Deceptive budgeting: Governors and legislators borrow money from the future and treat it as 'revenue.'
Op-Ed
Stupid Budget Tricks
August 8, 2008
By MICHAEL GRANOF
The New York Times
Copyright 2008
(Austin, Texas)--STATE governments across the country are reeling from the effects of the current economic downturn. New York, facing a $26.2 billion deficit over the next three years, is particularly hard hit. Like most other states, it is looking to balance its budget mainly by cutting spending.
But if history is a guide, governors and legislators across the country will seek to avoid the difficult choices that are required. Instead, they will likely pass the costs of the services that we enjoy today on to our children and grandchildren, through creatively deceptive budgeting.
This is a time-honored practice. In 1991, the State of New York sold Attica prison to none other than itself. The buyer was a state agency that financed the $200 million purchase price by issuing bonds. The agency then leased the prison back to the state, with the lease payments being equal to the debt service on the bonds.
In substance, of course, the transaction was nothing more than a borrowing arrangement — the equivalent of borrowing $200 million from the buyers of the bonds. Nevertheless, the state booked the entire sale price as revenue for the year. The previous year, the state sold the Cross Westchester Expressway to the New York Thruway Authority — in other words, to itself.

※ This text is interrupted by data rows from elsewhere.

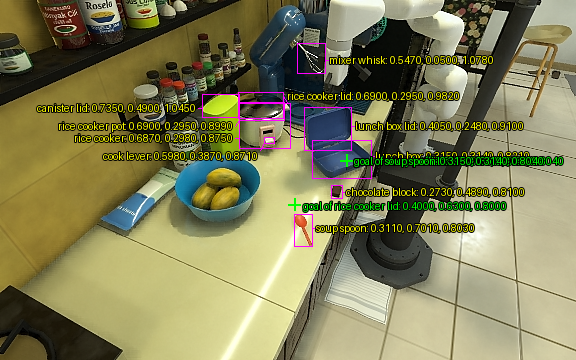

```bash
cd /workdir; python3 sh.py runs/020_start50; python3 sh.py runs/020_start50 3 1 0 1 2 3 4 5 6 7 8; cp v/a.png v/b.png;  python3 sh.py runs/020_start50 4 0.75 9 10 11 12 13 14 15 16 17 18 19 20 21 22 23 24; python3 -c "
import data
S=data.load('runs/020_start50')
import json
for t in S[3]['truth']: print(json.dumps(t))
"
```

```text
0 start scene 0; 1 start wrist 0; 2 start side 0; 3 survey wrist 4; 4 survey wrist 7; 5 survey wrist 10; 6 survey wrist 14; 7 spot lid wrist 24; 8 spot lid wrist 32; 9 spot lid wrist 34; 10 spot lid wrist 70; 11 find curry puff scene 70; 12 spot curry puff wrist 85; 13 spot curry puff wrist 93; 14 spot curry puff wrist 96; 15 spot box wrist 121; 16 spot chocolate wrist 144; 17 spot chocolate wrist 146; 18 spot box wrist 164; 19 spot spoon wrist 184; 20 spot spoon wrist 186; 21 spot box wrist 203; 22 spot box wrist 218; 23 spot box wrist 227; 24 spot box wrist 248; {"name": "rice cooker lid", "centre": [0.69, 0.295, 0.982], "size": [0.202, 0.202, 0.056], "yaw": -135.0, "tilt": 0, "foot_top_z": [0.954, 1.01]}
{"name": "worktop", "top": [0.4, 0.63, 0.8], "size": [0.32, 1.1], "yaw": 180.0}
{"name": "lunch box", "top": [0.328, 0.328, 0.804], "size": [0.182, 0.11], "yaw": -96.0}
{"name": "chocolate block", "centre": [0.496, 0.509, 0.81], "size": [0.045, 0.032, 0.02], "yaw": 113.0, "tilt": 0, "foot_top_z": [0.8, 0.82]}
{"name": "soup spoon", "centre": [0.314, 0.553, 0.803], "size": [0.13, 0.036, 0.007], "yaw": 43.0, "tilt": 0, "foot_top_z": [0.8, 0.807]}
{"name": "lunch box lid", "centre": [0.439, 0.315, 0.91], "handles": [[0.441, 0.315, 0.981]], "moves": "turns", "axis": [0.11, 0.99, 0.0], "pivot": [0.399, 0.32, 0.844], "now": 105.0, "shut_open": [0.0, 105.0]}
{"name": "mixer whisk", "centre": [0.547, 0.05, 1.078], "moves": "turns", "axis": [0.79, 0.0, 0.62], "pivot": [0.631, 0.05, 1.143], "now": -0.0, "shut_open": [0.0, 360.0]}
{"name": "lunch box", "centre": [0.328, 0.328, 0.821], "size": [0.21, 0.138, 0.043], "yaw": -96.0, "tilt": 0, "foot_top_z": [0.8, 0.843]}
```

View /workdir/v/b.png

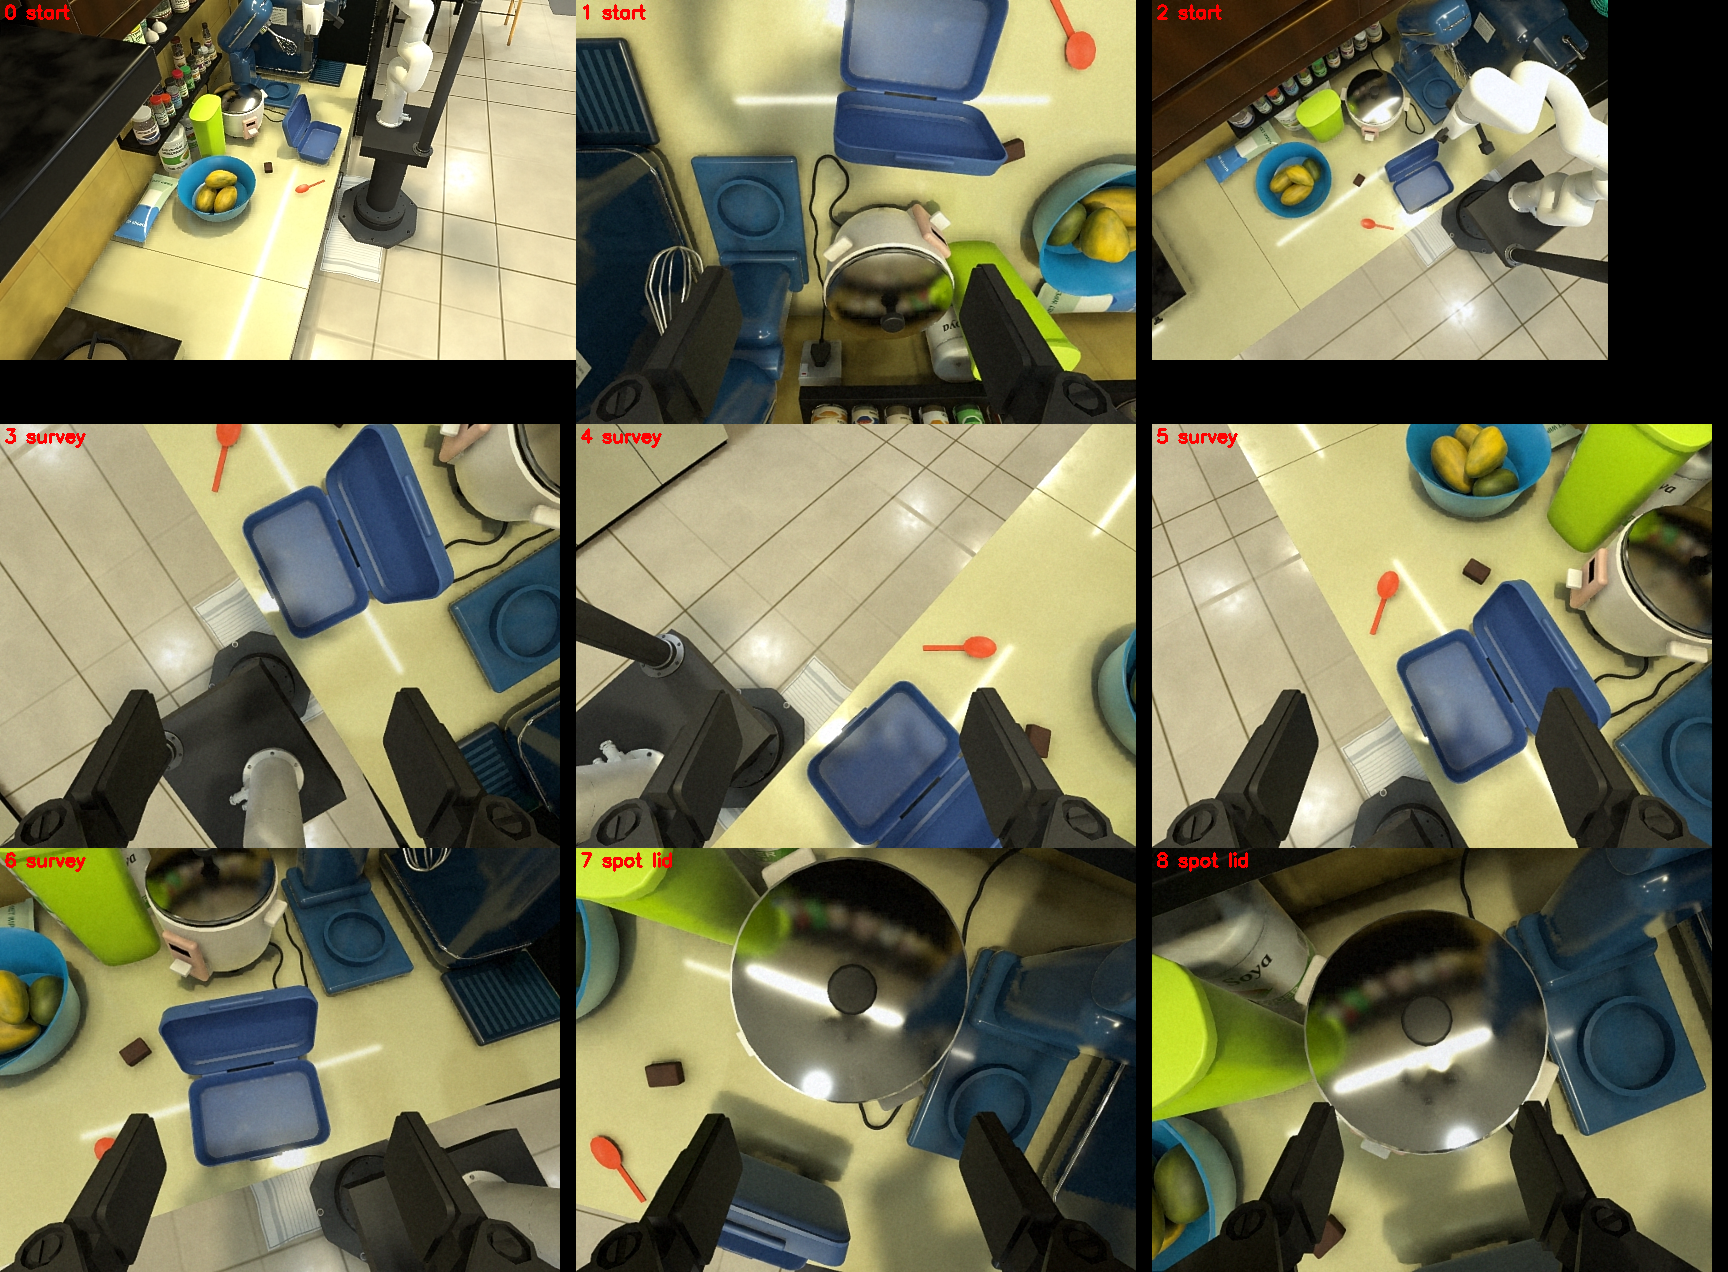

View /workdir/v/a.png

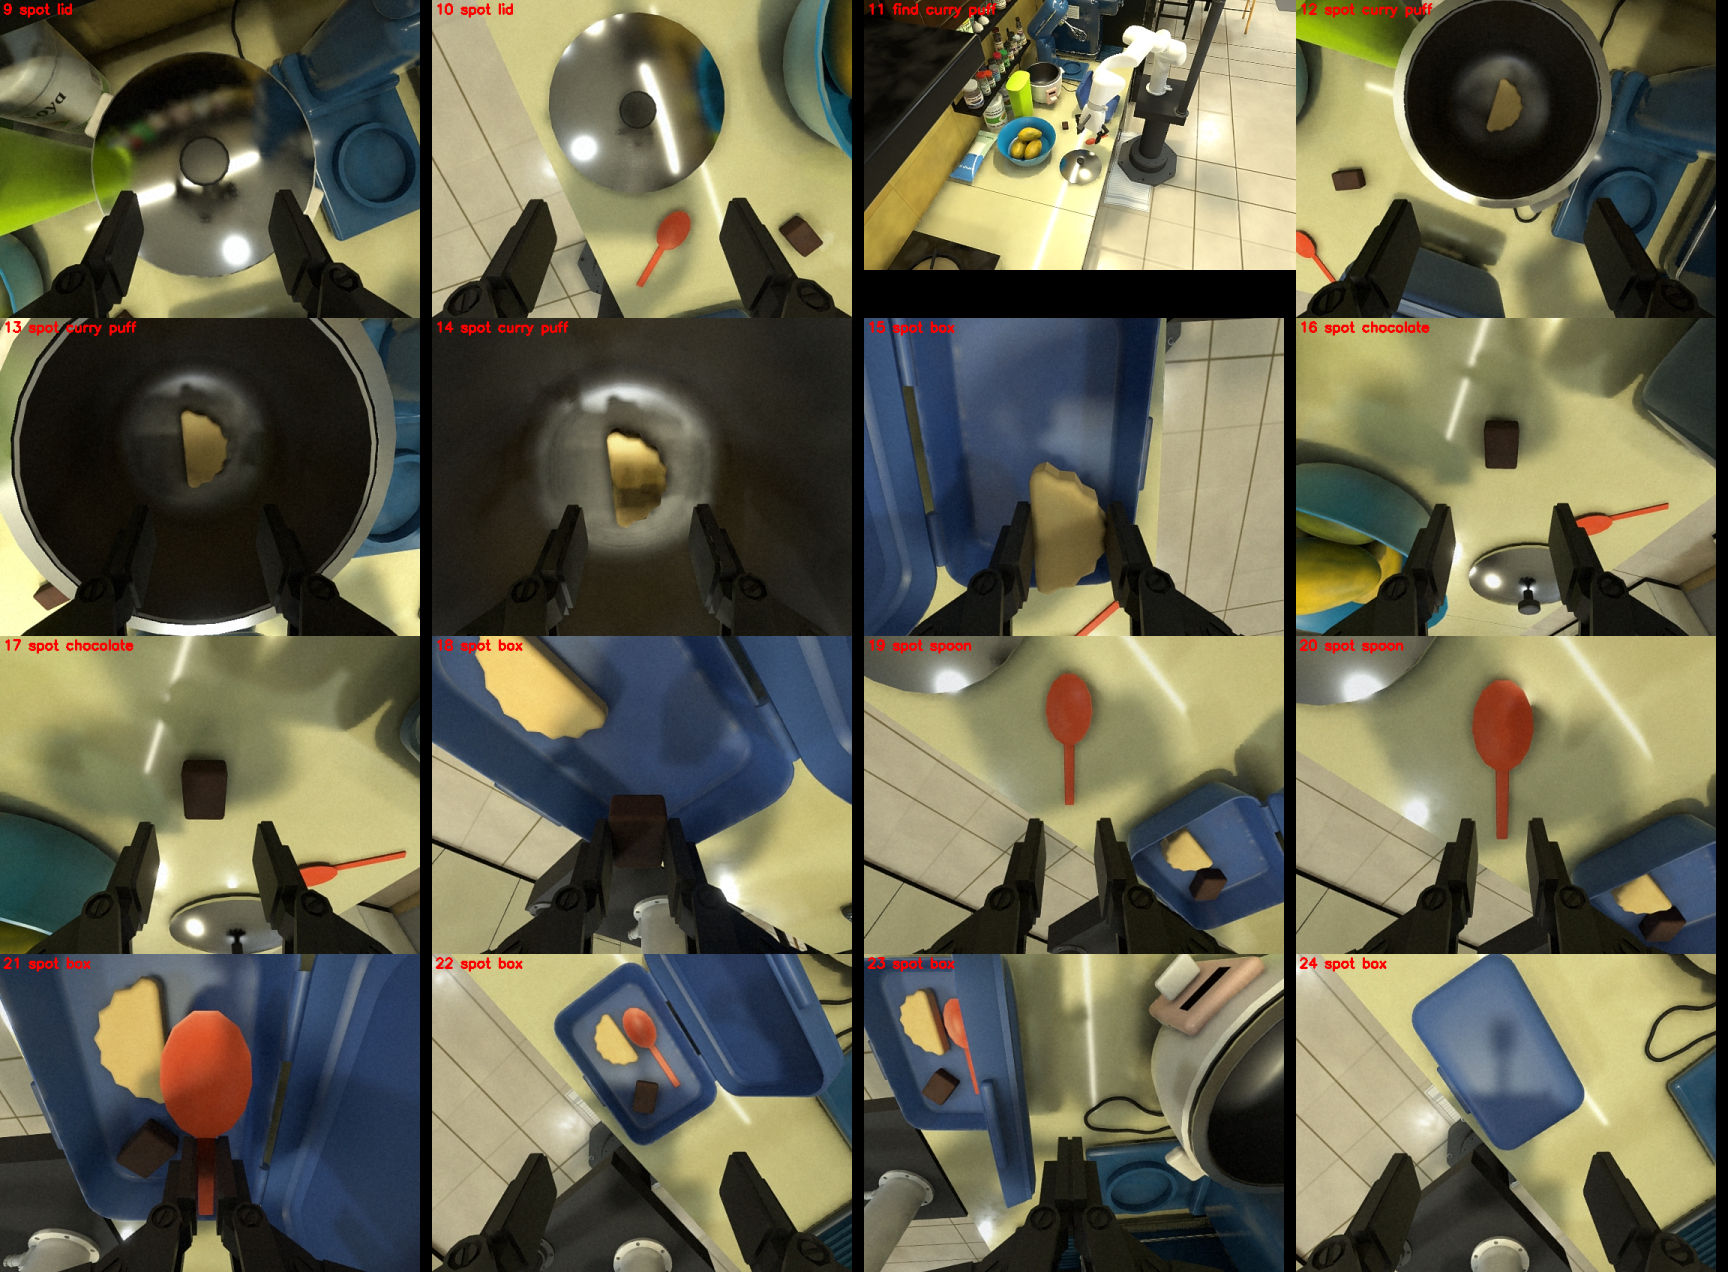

New York is not the only state fond of this sort of budgetary dissembling. Gov. Arnold Schwarzenegger of California wants to reduce his state’s deficit by borrowing money from the future. His plan is to issue $15 billion in bonds that are backed by future lottery revenues. More than a third of that money would be used to ease California’s current-year deficit.
Borrowing from the future to pay for the present is, unfortunately, becoming routine. In 2006, Indiana leased a toll road to a foreign consortium from Australia and Spain. The state received $3.8 billion upfront by surrendering the next 75 years of toll revenues. Other states have sold tobacco bonds that provide one-time infusions of cash — in return for forgoing 25 years of payments from cigarette companies that were supposed to pay for health care related to tobacco-caused illnesses.
Another trick is to move up the due dates on merchant-collected sales taxes from early next year to late in the current year. These taxes then are counted as revenues for the current year.
Other states have moved employee paydays from the last day of the month to the first day of the next month. This enables them to eliminate an entire month of employee pay from the year’s budget, because for one year there are only 11 paydays instead of 12. In subsequent years, the budget includes 11 paydays from salaries earned in the current year and one payday for money earned the previous year.
States also transfer money from a “rainy day” reserve account to the general fund and then count the amount transferred as revenue. This is the equivalent of solving personal fiscal problems by moving money from a savings account to a checking account and calling it “income.”
Pensions are the ideal budget item for imaginative accounting. When pension expenditures are decreased, the consequences of the cuts may not show up for decades. States can simply fail to pay the amount that is actuarially sound into pension funds. The retirement checks that state employees eventually receive under a defined-benefit plan are determined by the promises incorporated into the plan, not by the timing of a state’s contributions. In effect, the state pays now or it pays later. And by paying later, the eventual cost to the state will be significantly increased, because no investment income will be earned on the funds that should have been contributed now.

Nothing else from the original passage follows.